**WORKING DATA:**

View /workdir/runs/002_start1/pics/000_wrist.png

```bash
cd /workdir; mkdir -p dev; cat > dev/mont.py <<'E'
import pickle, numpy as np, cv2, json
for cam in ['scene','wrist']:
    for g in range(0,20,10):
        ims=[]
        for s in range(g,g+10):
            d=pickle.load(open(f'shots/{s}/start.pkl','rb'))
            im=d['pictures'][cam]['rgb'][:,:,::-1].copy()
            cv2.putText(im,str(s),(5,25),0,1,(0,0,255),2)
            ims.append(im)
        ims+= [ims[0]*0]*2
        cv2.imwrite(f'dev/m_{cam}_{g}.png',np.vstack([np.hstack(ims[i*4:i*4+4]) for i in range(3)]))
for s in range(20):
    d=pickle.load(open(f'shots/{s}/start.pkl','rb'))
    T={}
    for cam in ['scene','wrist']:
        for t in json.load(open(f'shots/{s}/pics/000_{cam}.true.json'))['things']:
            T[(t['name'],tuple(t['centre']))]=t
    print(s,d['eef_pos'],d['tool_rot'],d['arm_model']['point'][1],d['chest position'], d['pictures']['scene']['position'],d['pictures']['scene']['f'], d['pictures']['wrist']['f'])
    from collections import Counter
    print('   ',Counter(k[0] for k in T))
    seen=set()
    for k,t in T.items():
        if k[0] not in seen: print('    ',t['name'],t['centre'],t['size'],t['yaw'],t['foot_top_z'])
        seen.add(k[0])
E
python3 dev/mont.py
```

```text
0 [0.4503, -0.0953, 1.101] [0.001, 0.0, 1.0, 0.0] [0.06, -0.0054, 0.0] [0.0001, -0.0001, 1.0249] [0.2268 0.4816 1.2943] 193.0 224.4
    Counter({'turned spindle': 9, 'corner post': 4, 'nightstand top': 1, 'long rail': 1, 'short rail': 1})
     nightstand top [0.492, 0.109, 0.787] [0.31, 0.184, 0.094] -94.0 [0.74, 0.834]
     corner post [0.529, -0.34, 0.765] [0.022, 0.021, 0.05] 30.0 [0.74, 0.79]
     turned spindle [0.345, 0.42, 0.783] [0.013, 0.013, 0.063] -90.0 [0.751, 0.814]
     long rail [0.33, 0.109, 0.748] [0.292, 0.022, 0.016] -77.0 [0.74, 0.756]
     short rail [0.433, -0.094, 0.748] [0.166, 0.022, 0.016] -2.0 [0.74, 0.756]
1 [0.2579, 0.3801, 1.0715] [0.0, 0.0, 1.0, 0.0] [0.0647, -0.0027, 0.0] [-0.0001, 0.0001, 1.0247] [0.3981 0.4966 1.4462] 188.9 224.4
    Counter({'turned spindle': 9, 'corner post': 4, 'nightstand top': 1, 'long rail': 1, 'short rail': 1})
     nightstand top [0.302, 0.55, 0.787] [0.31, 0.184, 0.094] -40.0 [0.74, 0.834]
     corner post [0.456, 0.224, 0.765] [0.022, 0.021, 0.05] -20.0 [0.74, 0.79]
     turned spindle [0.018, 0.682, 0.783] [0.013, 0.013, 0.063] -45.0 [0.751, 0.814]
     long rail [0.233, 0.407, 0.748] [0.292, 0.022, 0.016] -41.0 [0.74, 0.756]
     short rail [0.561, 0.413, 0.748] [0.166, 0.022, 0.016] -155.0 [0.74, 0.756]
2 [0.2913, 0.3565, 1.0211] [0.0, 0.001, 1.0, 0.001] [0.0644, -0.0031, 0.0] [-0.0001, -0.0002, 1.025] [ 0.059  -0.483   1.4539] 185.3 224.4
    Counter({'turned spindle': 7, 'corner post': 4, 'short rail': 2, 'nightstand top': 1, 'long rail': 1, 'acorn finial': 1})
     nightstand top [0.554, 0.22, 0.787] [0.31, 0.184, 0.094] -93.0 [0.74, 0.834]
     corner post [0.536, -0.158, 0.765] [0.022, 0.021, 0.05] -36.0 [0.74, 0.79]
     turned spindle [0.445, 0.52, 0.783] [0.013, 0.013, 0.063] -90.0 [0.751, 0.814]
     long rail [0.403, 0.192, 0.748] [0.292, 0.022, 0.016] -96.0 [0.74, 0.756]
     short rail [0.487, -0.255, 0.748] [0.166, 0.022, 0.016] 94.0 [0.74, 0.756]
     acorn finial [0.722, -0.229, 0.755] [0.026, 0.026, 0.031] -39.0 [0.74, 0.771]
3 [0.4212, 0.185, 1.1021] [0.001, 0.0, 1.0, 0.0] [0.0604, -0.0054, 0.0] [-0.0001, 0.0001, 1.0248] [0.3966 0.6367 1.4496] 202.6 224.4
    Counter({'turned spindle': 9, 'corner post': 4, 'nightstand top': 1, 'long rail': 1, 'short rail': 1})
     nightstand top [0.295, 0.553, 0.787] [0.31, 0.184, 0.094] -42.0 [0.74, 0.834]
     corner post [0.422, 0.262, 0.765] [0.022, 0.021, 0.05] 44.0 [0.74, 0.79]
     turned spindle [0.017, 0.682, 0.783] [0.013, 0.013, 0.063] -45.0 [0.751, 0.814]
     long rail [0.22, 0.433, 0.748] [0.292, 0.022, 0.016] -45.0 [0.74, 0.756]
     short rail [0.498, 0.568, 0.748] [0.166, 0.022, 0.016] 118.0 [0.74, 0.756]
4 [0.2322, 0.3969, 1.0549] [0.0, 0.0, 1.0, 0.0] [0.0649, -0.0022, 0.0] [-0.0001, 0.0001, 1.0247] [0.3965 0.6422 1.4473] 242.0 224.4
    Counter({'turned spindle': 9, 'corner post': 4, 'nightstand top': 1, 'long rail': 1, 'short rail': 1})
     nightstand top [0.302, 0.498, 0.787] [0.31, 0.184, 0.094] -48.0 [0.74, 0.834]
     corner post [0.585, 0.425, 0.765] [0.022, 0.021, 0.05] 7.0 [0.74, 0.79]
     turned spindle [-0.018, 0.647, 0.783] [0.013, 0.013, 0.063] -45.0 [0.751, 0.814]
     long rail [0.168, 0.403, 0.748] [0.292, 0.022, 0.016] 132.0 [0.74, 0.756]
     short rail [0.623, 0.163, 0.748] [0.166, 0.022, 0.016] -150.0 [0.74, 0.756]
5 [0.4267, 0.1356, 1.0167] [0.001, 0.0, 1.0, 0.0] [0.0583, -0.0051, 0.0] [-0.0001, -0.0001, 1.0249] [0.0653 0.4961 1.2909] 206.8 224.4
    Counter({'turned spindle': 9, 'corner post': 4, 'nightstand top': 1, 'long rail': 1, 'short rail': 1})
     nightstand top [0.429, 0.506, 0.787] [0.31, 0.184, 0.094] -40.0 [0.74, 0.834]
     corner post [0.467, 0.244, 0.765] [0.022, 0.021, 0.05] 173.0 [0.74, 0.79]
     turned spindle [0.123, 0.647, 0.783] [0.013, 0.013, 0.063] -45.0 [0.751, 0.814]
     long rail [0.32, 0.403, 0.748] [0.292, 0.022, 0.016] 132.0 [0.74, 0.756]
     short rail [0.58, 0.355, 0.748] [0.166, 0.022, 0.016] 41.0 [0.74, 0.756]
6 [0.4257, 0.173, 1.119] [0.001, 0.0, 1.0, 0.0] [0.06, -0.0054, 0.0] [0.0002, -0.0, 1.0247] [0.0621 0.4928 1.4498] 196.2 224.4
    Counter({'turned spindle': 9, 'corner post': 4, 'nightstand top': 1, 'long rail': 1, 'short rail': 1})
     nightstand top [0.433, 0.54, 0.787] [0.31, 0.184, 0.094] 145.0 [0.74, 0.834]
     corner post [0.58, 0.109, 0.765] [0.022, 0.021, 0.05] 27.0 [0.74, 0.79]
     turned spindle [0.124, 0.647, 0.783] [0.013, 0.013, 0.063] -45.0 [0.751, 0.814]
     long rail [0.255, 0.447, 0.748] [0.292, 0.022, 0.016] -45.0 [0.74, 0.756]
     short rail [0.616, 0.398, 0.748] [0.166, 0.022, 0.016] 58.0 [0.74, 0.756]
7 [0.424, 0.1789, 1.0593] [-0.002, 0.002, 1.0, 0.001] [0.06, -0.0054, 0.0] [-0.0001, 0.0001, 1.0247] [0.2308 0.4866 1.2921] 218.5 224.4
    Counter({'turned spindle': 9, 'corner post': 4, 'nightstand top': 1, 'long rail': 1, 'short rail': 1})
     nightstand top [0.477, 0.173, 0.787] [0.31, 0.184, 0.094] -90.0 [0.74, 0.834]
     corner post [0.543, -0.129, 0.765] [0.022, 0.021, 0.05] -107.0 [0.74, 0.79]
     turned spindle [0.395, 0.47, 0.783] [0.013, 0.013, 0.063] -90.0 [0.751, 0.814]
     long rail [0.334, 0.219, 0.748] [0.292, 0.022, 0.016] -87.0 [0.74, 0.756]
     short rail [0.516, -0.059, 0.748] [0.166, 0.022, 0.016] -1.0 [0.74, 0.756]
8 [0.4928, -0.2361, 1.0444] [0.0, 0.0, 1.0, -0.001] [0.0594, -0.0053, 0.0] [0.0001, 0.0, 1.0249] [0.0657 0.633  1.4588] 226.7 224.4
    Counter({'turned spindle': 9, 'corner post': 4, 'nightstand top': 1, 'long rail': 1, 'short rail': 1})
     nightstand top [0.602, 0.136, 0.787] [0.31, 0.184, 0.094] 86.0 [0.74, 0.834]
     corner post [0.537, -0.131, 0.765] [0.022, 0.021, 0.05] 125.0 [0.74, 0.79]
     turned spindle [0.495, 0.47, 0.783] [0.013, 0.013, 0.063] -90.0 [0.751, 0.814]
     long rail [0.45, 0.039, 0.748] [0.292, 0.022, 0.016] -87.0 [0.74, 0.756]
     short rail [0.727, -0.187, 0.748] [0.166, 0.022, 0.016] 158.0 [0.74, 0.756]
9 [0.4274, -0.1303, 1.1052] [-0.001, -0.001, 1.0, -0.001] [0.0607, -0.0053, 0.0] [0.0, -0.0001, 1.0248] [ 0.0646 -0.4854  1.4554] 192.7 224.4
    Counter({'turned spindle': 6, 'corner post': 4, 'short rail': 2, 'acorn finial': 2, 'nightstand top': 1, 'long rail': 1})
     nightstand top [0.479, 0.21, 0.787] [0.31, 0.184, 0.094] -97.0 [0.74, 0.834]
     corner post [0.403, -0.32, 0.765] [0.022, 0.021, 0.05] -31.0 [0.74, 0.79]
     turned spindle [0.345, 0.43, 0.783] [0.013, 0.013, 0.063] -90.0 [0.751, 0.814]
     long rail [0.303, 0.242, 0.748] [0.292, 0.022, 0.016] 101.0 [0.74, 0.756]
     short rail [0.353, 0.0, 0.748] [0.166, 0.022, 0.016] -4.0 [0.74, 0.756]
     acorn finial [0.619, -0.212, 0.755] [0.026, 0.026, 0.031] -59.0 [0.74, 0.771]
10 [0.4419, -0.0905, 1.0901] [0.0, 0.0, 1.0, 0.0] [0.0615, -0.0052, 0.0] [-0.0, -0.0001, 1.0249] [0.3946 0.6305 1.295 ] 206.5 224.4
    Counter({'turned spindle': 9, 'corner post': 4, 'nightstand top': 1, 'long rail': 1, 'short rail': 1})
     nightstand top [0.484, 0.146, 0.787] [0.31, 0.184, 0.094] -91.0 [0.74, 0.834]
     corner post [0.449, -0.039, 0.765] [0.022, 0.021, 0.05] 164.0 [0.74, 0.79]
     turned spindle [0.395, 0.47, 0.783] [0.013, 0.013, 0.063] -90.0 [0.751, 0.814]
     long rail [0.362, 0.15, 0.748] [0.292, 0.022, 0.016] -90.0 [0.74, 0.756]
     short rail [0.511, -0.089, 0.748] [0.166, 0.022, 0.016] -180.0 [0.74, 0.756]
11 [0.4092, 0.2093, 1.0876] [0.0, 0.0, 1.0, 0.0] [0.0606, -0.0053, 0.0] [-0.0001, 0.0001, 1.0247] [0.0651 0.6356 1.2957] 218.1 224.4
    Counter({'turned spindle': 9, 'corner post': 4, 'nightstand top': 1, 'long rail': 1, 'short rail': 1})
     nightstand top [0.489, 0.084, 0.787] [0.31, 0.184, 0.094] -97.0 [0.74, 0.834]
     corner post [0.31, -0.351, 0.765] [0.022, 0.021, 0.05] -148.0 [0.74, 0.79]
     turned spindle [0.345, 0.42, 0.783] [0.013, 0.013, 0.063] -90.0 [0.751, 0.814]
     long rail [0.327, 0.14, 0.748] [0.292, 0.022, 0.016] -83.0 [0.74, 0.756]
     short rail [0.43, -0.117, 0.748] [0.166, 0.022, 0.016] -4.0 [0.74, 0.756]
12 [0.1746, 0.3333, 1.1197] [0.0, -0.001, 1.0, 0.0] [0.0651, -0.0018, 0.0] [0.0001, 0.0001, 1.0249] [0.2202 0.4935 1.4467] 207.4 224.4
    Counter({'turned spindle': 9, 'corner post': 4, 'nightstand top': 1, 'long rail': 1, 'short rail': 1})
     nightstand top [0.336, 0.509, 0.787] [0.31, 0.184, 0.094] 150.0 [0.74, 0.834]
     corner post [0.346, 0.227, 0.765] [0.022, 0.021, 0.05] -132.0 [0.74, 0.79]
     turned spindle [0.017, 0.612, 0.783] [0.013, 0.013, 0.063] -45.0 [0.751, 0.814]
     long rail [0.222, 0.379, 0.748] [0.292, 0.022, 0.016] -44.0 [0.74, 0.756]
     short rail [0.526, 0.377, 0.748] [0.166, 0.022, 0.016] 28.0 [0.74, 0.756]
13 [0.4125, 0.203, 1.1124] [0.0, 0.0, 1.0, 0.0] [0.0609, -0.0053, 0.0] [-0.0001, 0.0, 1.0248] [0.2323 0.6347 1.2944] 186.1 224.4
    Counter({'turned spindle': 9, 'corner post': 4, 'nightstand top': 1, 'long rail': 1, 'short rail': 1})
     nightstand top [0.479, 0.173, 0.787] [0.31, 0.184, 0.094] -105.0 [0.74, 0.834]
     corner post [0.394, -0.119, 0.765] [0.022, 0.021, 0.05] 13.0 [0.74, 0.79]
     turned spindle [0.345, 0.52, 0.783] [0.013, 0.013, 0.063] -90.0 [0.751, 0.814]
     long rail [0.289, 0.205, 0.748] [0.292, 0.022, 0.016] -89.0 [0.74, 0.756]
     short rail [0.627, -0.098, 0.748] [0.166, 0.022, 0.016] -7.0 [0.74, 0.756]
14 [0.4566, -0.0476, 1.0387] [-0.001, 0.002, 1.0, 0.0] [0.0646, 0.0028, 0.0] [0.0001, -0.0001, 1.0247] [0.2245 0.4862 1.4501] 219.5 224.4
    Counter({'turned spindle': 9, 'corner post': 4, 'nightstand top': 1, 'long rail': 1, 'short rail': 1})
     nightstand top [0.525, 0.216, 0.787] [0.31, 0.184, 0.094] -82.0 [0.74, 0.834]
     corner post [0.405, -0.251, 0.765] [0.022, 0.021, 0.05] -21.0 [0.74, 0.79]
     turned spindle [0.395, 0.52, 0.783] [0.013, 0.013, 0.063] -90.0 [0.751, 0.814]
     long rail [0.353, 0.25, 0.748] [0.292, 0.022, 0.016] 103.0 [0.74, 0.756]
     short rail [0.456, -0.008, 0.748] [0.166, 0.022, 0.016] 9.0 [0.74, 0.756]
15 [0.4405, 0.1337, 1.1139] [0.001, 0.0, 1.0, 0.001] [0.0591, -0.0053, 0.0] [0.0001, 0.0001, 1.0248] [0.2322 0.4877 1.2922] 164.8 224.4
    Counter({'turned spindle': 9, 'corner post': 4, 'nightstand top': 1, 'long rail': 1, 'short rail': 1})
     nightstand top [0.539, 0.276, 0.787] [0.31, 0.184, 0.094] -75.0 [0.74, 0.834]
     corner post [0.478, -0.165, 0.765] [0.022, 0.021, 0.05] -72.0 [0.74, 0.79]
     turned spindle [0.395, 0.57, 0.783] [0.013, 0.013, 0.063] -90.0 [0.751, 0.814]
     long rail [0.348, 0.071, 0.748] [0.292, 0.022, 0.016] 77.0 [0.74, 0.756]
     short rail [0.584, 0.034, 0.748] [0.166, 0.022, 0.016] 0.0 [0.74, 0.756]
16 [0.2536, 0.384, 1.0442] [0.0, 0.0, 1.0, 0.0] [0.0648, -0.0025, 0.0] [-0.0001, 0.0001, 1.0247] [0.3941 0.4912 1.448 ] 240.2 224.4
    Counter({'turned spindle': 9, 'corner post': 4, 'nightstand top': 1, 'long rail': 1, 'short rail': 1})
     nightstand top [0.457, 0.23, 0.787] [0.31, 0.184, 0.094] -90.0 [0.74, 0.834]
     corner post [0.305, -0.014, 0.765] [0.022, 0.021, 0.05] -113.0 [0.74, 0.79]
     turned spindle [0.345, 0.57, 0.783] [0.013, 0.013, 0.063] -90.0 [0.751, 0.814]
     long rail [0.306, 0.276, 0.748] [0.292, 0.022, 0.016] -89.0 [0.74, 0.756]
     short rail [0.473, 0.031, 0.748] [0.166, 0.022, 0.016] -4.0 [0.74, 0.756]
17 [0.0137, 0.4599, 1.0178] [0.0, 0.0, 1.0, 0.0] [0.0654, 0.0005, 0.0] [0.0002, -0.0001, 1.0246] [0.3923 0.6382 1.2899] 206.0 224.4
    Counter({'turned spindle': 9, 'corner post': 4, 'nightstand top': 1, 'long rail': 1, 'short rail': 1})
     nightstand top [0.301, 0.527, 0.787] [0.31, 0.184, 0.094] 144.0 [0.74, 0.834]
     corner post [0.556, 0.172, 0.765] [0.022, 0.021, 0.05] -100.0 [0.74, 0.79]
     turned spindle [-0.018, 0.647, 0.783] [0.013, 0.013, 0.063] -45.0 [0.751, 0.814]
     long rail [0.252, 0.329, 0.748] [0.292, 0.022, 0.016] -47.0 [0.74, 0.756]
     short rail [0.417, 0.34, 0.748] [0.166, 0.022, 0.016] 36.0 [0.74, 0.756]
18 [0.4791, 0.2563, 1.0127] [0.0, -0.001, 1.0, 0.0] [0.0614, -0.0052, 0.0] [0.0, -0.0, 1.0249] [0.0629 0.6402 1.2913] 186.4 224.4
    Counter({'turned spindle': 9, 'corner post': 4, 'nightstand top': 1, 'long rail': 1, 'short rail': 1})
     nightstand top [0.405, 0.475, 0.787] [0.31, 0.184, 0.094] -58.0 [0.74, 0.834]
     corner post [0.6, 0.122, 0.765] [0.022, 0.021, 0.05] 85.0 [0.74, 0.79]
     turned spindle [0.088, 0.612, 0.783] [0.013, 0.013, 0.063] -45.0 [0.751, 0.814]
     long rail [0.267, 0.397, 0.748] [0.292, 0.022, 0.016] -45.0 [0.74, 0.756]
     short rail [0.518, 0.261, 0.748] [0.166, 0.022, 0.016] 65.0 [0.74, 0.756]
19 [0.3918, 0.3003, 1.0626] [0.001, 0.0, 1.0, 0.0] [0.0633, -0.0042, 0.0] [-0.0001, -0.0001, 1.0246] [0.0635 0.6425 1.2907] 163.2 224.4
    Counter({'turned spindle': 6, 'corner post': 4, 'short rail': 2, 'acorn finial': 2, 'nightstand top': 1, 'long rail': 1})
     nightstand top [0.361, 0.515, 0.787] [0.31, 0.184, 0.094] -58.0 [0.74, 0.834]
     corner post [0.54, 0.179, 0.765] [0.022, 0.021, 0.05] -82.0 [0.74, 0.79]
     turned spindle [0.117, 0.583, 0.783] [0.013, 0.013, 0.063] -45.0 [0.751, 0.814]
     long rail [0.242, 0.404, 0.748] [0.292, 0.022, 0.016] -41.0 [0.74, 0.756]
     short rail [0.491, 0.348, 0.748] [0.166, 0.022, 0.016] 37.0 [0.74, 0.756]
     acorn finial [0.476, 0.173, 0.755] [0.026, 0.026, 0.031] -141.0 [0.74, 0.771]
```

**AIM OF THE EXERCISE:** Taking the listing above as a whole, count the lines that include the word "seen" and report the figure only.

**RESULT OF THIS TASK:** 3